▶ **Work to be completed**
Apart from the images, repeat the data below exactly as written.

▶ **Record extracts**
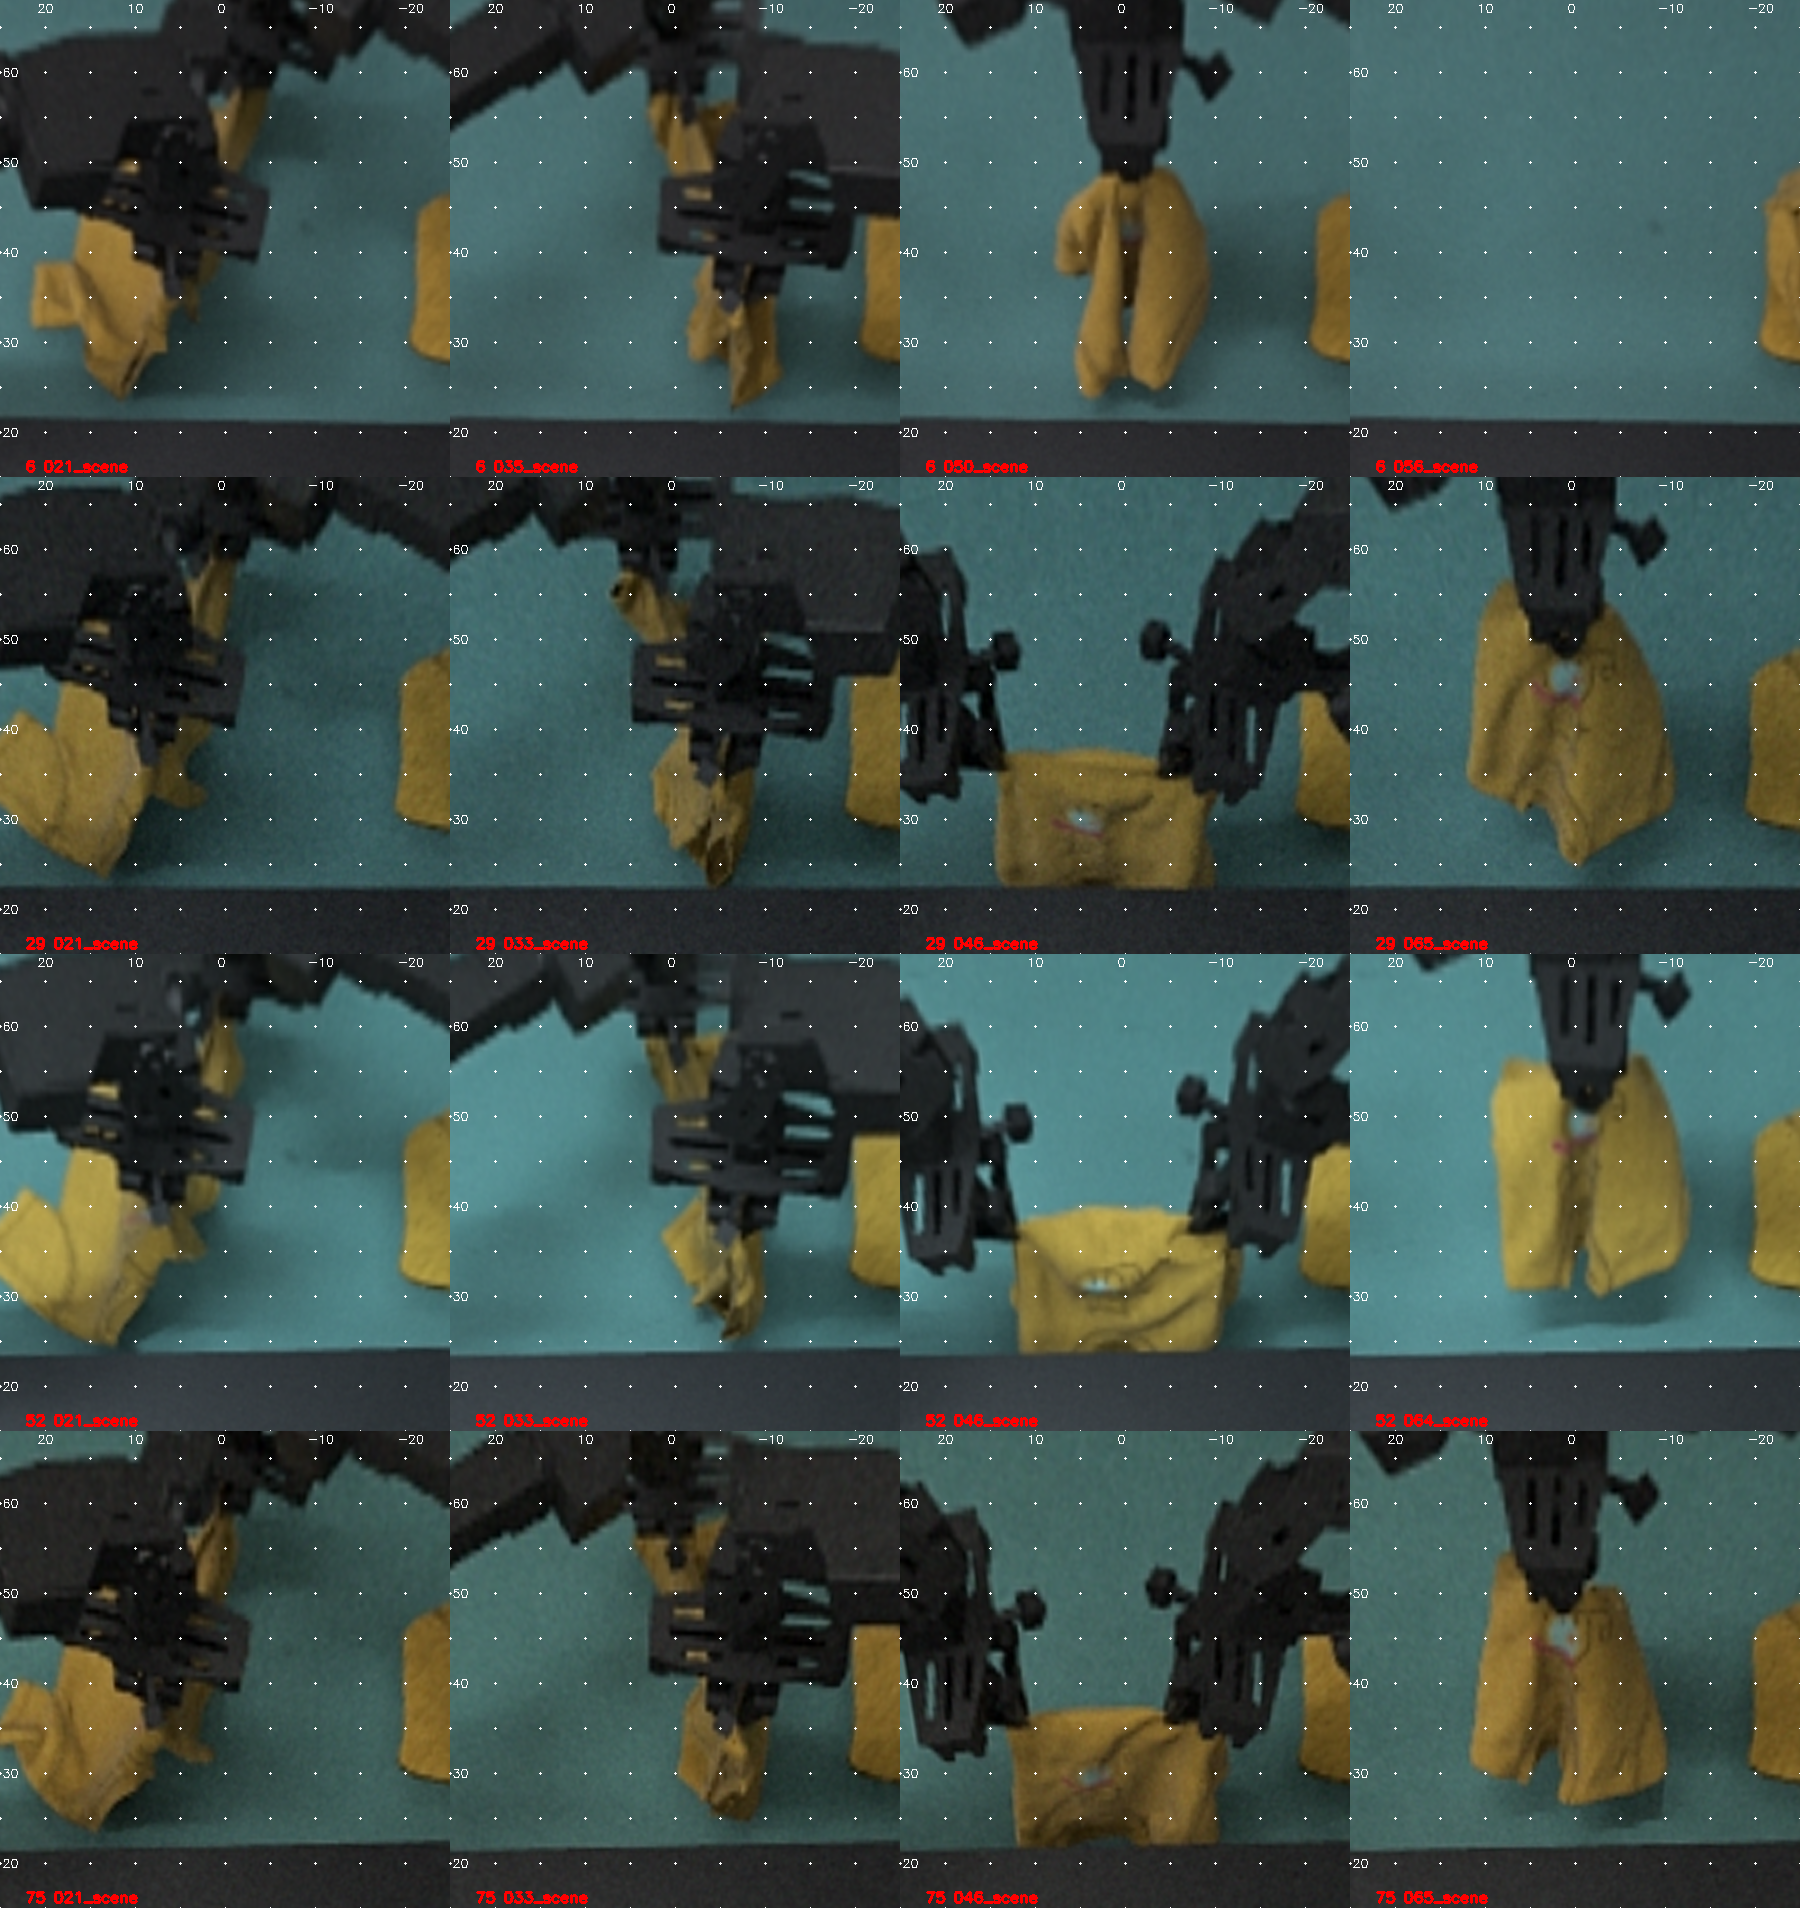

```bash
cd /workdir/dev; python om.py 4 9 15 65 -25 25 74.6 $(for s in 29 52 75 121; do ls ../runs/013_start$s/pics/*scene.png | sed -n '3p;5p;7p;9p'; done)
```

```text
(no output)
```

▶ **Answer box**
```bash
cd /workdir/dev; python om.py 4 9 15 65 -25 25 74.6 $(for s in 29 52 75 121; do ls ../runs/013_start$s/pics/*scene.png | sed -n '3p;5p;7p;9p'; done)
```

```text
(no output)
```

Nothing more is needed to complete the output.